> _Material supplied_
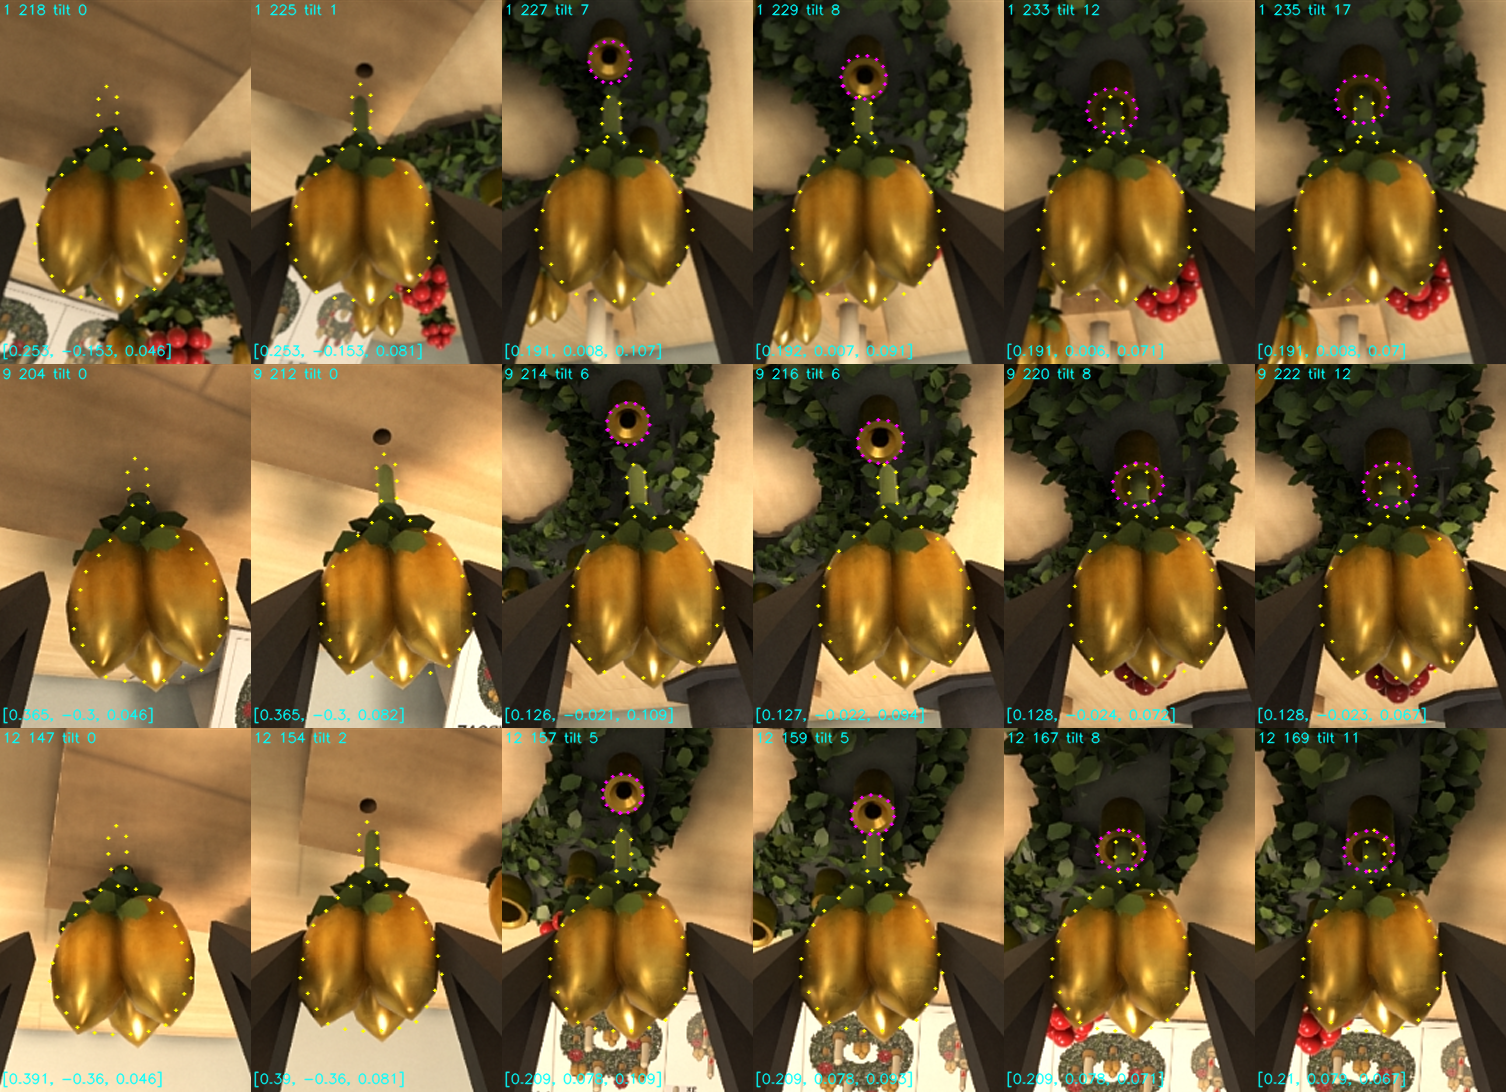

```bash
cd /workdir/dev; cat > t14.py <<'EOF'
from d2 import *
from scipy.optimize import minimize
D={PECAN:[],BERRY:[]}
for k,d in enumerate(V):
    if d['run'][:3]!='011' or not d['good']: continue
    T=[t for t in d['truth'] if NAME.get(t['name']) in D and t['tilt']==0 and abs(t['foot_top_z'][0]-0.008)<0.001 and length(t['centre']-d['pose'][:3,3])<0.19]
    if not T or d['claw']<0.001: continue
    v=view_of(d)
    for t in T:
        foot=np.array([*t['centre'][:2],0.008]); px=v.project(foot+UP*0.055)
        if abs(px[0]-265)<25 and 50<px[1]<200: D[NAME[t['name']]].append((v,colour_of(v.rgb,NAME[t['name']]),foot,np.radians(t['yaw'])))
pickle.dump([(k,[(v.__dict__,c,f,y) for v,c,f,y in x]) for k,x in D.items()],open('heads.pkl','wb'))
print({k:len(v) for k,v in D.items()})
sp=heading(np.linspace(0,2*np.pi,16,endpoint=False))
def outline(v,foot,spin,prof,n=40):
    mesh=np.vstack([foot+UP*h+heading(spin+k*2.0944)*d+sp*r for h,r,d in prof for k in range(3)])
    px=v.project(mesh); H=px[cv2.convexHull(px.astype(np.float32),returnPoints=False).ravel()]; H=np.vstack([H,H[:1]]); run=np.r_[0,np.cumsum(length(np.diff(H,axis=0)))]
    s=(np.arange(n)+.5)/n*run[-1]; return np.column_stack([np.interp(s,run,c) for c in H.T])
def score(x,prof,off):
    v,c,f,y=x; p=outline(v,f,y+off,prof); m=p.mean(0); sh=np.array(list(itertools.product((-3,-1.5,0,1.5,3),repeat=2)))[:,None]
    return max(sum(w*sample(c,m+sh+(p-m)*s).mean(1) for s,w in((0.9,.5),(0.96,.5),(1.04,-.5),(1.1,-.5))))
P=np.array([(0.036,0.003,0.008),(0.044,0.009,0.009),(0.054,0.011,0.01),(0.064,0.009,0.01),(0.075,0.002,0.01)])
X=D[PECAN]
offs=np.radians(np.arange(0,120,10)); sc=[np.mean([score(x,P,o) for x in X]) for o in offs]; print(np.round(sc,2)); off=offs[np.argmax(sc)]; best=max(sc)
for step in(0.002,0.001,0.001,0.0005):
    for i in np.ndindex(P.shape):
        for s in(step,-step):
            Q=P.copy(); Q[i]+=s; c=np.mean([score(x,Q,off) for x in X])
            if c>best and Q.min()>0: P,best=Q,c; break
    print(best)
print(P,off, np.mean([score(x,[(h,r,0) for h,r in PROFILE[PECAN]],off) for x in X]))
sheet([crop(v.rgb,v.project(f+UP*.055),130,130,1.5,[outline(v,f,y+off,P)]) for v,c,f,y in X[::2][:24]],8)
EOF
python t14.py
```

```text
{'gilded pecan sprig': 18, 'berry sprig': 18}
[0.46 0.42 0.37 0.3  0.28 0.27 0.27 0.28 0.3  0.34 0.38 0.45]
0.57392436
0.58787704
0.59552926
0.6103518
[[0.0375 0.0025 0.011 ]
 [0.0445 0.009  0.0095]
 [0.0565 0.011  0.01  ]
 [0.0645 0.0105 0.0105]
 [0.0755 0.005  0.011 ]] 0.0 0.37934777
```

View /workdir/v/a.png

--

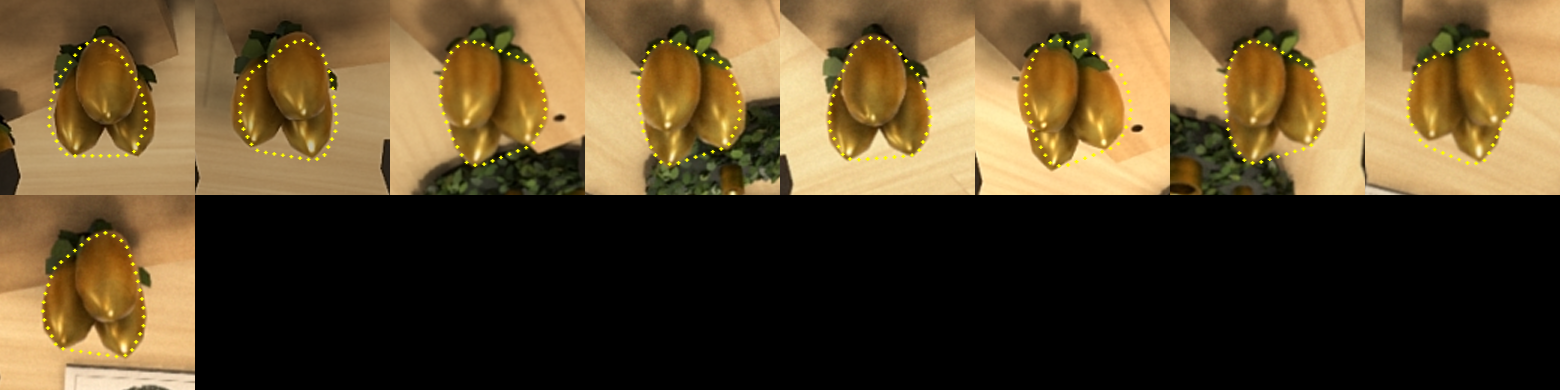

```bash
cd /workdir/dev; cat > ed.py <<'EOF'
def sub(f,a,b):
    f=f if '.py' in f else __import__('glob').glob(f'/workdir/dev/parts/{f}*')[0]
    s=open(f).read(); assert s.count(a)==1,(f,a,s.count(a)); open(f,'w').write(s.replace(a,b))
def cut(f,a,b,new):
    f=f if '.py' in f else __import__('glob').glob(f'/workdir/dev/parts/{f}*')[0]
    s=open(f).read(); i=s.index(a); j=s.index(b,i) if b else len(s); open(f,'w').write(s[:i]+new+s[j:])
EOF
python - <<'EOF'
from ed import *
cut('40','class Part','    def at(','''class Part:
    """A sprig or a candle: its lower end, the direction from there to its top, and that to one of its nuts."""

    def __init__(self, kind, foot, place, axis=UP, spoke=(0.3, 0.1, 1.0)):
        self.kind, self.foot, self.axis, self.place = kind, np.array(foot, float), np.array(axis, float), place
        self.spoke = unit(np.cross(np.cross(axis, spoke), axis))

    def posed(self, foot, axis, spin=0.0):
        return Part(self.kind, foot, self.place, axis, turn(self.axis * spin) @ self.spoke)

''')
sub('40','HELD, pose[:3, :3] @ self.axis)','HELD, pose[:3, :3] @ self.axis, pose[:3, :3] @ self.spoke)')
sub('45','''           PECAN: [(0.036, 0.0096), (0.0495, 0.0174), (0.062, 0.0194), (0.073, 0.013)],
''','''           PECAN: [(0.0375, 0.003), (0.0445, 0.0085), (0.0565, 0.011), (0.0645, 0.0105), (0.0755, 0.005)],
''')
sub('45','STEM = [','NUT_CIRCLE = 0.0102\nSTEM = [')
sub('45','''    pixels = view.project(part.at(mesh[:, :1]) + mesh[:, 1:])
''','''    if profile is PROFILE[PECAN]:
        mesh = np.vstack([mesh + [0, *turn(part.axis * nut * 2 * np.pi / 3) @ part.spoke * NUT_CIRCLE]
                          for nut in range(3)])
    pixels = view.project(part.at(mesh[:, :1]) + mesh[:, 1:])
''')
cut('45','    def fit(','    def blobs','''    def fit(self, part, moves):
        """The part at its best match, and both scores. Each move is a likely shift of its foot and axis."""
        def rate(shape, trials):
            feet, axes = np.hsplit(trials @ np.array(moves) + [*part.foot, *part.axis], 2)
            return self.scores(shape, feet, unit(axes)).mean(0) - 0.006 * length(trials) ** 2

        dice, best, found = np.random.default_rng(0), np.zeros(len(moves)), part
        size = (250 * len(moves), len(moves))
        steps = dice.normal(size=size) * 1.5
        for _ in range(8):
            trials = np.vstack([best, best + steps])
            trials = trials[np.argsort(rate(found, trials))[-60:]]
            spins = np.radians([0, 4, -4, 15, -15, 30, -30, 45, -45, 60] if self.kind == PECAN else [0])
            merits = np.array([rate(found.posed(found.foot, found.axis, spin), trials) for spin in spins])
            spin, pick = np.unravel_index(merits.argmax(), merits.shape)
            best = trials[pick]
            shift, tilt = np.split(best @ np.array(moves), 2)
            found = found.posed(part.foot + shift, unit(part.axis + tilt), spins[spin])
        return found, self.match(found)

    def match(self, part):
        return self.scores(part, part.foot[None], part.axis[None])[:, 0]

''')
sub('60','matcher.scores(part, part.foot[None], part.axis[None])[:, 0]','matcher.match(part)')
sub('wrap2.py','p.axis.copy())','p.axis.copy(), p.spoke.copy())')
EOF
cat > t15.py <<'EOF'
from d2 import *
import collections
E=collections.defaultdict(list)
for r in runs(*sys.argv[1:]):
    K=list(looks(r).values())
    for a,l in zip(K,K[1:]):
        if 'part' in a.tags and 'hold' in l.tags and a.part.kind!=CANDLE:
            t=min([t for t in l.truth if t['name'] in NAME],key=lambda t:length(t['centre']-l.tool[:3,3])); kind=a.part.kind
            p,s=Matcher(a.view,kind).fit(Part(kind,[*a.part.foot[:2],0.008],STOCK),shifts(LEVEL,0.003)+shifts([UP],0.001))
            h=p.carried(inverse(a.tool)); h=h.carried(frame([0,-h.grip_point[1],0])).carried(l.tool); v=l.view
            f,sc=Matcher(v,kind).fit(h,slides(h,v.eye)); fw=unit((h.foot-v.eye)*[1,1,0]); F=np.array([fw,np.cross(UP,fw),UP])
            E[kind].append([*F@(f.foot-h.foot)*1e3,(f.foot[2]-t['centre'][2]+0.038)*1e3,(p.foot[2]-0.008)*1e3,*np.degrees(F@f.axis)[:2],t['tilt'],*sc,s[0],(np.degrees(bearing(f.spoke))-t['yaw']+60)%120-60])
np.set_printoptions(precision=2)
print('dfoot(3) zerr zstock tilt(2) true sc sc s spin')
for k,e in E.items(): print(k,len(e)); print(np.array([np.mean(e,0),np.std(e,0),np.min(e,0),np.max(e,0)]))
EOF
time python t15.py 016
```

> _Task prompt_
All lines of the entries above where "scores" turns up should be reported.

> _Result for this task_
        """The part at its best match, and both scores. Each move is a likely shift of its foot and axis."""
            return self.scores(shape, feet, unit(axes)).mean(0) - 0.006 * length(trials) ** 2
        return self.scores(part, part.foot[None], part.axis[None])[:, 0]
sub('60','matcher.scores(part, part.foot[None], part.axis[None])[:, 0]','matcher.match(part)')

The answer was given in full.